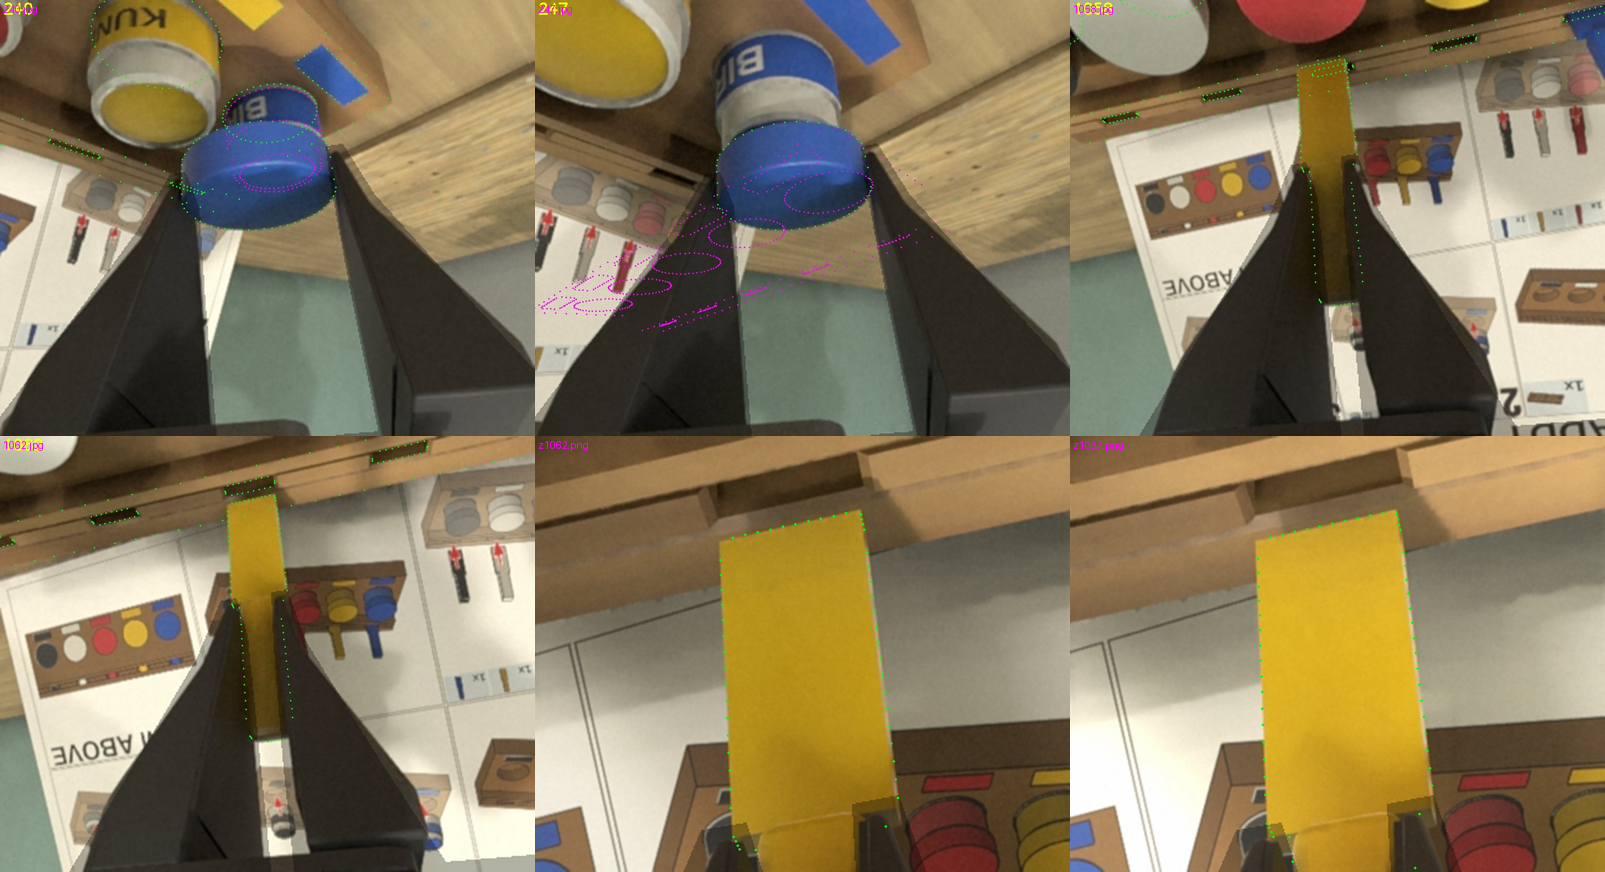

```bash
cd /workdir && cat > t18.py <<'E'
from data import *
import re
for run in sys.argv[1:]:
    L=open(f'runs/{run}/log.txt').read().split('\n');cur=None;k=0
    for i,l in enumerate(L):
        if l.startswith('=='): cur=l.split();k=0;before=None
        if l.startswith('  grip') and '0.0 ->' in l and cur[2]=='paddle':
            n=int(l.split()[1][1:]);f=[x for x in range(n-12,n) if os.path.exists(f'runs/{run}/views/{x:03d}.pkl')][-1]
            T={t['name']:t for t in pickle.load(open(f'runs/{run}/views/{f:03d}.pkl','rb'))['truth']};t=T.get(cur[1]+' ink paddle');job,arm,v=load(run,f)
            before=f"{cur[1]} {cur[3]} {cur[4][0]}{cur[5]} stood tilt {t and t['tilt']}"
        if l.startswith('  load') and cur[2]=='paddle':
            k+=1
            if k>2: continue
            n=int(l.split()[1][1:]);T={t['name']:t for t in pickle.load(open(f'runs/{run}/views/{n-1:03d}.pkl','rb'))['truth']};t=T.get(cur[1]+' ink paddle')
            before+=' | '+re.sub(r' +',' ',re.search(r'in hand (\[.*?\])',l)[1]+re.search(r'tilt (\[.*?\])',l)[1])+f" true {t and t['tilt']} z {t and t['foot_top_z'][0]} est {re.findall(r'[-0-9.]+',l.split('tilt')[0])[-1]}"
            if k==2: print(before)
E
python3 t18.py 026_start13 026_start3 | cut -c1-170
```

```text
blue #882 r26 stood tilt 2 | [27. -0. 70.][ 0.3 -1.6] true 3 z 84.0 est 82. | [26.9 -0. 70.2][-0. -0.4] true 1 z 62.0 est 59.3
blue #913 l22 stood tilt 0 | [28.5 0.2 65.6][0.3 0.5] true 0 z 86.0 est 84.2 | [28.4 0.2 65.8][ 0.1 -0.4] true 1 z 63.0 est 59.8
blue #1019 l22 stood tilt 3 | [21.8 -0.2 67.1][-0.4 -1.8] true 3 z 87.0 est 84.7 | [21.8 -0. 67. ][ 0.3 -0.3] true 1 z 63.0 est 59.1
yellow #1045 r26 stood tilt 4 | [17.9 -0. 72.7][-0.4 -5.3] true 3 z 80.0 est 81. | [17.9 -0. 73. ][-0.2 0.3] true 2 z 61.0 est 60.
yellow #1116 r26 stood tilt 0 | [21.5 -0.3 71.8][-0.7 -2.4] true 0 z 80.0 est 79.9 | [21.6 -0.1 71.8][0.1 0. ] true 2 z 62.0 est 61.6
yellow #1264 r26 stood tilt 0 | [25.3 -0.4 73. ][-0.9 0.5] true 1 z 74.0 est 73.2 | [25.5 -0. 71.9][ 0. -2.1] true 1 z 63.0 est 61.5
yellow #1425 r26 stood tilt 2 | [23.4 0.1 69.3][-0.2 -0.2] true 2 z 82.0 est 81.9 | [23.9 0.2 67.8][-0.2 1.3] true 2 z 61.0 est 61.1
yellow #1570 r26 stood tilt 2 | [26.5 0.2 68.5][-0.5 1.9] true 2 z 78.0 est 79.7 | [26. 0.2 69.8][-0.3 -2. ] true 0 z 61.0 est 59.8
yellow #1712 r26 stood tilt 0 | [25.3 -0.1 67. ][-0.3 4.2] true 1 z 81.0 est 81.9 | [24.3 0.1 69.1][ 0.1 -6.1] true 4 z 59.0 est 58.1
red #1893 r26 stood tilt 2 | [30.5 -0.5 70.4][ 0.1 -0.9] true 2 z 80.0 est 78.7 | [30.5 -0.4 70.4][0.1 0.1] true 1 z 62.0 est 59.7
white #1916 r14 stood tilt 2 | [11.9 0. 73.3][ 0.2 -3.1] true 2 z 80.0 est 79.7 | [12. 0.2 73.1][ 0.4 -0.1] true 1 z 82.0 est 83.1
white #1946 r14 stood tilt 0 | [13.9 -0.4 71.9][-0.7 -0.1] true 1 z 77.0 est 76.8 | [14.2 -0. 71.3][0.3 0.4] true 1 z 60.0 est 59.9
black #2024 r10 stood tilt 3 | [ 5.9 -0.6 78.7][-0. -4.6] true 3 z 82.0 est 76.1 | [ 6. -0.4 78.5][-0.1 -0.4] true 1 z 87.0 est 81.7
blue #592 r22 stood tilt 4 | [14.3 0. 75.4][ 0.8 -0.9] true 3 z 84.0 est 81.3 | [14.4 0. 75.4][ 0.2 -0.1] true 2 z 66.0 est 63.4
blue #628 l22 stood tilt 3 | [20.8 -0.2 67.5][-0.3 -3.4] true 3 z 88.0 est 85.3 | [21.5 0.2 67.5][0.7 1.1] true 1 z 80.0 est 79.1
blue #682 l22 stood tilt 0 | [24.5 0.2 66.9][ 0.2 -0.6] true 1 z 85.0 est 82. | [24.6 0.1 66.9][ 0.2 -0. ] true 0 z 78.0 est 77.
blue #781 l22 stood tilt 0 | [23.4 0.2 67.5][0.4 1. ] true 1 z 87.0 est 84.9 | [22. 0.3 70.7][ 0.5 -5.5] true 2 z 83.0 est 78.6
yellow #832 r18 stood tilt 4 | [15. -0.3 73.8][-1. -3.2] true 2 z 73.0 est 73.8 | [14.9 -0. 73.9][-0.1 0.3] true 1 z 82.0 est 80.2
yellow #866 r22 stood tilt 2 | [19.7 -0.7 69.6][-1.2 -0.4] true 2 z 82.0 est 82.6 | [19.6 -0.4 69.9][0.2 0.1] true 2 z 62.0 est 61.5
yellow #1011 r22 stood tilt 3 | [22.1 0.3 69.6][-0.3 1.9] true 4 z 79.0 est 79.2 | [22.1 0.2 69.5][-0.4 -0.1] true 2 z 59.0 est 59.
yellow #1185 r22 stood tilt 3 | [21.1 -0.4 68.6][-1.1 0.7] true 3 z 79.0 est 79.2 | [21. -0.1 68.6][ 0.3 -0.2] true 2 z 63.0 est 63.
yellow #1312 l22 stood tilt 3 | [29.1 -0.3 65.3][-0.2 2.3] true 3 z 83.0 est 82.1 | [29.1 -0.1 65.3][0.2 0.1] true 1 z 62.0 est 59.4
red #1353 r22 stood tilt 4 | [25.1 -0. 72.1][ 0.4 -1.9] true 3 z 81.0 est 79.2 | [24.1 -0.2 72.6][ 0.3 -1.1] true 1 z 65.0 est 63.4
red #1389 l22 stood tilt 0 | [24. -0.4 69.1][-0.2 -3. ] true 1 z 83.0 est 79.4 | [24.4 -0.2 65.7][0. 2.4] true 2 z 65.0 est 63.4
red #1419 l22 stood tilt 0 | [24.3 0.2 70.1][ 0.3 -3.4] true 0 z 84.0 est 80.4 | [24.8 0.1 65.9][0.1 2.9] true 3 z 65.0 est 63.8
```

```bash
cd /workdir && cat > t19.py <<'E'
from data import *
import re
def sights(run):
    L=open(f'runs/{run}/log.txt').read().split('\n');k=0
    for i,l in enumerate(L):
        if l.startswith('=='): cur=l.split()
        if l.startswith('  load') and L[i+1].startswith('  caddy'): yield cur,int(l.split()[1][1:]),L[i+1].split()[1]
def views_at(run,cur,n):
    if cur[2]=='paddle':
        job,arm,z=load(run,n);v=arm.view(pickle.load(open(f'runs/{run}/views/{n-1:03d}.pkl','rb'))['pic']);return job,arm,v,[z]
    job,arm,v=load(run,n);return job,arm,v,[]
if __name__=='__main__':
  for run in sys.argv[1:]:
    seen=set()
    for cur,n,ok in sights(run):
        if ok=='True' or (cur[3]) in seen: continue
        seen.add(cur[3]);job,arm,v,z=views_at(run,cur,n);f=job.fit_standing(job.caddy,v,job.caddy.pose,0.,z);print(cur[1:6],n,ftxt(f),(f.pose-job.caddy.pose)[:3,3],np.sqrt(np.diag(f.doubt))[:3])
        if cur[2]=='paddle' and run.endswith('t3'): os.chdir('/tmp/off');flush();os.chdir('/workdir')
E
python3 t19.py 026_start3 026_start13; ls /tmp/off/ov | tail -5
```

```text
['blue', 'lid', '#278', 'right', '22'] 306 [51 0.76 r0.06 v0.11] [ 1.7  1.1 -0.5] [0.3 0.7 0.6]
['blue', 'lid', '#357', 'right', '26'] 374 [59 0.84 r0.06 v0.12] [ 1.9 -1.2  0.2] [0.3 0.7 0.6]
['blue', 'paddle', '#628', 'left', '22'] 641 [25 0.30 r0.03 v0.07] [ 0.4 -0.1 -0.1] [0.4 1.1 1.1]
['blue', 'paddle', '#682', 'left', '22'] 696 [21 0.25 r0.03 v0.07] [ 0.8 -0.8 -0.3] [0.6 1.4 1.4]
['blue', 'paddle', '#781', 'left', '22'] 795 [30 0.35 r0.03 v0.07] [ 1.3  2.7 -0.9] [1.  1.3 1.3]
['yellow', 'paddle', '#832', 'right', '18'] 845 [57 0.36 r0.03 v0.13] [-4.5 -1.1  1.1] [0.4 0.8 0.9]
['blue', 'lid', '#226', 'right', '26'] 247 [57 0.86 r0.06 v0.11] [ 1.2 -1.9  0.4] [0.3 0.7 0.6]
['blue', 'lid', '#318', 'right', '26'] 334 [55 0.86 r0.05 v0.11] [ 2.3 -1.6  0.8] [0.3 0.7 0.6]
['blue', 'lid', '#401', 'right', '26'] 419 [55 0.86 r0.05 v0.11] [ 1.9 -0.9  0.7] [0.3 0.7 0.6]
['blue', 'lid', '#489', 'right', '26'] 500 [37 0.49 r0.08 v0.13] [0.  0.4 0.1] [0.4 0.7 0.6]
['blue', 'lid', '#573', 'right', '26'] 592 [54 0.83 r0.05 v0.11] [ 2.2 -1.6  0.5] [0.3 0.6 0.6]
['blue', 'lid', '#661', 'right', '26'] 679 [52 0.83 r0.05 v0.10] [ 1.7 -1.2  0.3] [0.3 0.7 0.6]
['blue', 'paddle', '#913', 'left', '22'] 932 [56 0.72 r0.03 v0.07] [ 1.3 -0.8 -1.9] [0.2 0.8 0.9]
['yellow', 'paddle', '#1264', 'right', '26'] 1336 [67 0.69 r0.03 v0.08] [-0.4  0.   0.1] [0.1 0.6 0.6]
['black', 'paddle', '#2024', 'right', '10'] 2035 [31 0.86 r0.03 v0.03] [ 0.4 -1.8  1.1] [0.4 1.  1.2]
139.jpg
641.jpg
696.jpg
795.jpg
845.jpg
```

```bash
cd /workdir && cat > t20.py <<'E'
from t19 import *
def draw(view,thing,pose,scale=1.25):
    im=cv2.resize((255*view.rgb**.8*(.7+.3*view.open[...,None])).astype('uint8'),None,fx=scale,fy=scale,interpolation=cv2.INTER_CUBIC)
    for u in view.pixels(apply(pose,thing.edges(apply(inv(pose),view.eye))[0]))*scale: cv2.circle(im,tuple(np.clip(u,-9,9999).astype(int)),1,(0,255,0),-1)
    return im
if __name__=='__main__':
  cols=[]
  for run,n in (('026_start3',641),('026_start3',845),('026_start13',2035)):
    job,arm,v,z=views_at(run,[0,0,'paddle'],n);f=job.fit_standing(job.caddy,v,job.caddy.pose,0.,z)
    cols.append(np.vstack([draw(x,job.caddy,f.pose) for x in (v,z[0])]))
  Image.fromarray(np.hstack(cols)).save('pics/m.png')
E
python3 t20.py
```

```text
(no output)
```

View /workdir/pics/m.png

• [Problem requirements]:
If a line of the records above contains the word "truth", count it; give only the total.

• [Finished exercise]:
2